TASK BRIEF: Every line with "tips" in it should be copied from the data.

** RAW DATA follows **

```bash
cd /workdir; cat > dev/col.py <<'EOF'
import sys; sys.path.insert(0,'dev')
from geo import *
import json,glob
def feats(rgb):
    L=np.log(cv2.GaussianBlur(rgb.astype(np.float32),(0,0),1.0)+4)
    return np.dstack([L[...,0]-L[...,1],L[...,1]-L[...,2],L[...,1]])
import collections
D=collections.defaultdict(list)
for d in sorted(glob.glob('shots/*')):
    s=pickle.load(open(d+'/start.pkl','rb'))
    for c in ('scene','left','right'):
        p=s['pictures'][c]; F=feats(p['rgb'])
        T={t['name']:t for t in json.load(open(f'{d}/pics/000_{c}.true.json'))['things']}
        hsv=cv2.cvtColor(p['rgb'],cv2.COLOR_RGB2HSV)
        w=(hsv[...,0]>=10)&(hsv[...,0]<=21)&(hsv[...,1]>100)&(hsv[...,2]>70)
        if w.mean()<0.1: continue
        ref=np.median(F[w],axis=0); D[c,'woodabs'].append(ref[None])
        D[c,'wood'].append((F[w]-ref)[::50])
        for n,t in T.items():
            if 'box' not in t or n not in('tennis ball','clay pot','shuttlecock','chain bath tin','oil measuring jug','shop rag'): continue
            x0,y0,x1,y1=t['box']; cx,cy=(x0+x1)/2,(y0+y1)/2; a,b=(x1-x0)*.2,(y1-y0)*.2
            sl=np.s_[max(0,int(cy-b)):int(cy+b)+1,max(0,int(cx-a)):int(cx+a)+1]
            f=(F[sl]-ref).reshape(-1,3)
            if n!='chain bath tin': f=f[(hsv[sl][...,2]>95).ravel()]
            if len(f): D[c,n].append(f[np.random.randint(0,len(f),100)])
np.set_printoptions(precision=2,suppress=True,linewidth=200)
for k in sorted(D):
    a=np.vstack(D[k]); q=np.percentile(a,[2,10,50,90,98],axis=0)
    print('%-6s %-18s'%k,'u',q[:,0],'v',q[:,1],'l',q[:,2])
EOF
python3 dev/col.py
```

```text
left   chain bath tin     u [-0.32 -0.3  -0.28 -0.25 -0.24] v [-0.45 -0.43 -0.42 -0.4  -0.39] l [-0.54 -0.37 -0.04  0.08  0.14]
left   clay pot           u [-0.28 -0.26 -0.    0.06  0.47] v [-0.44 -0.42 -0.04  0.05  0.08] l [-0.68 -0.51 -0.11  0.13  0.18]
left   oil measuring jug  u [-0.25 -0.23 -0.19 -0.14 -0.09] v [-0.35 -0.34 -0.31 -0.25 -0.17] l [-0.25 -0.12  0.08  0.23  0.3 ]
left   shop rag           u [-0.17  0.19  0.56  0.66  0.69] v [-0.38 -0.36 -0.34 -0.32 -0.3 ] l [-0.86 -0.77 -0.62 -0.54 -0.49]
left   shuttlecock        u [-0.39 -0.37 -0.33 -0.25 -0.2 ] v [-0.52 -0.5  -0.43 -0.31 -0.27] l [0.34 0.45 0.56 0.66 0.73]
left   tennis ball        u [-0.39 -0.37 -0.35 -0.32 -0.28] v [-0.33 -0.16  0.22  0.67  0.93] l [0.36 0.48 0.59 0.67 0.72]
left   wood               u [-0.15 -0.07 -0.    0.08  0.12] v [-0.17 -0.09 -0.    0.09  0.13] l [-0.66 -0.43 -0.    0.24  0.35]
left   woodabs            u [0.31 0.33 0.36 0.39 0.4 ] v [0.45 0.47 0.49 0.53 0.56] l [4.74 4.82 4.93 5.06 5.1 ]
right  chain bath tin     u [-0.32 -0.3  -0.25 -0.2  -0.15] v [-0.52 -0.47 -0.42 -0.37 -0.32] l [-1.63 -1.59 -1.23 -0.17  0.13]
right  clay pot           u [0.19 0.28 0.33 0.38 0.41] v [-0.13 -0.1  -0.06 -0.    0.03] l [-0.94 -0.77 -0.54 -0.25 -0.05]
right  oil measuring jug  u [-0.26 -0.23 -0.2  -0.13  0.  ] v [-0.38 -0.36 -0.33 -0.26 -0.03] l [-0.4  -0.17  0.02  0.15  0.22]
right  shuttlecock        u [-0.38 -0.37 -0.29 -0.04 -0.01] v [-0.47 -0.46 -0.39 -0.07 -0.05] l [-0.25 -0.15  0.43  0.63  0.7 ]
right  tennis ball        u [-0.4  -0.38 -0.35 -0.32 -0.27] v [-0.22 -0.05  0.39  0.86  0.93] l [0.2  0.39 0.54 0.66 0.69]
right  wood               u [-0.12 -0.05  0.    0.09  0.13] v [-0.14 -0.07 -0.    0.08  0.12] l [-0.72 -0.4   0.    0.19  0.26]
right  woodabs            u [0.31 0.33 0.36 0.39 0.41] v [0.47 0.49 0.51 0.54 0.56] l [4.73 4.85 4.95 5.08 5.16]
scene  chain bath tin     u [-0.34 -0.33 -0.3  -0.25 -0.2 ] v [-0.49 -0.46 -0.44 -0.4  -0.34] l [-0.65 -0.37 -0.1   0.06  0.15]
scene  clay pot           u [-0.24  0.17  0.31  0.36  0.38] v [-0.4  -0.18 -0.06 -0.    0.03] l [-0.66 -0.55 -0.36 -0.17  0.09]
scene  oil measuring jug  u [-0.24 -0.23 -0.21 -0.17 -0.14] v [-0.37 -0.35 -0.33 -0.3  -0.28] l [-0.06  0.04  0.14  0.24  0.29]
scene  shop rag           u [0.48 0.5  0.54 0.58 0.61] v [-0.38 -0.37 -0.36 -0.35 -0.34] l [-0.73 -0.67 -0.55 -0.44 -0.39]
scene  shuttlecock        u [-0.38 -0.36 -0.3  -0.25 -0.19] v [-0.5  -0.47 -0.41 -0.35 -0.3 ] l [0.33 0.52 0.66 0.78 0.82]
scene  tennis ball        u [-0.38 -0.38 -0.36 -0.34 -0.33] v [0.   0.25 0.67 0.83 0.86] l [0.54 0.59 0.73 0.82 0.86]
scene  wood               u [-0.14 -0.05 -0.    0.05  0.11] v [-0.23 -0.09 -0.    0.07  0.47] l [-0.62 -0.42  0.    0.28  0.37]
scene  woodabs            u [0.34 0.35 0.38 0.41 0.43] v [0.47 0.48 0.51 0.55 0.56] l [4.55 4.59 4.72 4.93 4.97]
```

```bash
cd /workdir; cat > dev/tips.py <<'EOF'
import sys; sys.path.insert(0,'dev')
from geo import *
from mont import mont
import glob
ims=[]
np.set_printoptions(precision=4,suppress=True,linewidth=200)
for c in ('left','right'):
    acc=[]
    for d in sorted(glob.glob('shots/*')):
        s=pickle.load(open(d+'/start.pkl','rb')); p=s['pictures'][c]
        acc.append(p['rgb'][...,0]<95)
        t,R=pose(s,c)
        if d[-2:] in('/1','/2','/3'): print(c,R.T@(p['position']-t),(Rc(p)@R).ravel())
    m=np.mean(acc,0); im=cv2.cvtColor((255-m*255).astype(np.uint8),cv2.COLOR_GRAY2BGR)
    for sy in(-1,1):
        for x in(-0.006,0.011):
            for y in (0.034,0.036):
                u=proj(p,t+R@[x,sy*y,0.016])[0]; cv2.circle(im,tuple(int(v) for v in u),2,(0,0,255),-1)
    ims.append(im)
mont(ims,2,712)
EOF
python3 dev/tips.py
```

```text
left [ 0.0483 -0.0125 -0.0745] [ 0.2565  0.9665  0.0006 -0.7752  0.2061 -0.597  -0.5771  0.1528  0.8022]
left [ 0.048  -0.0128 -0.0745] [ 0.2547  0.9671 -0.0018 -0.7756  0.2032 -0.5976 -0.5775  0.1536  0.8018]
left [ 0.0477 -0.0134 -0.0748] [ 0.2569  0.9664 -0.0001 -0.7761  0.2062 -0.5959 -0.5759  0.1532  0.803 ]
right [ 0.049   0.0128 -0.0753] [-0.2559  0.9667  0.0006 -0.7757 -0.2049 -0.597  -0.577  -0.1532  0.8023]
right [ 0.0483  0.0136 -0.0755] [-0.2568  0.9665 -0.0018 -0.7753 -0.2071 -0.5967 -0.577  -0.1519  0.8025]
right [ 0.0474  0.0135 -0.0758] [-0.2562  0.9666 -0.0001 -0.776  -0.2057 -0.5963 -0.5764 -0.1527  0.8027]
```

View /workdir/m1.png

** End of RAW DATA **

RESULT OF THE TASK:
cd /workdir; cat > dev/tips.py <<'EOF'
python3 dev/tips.py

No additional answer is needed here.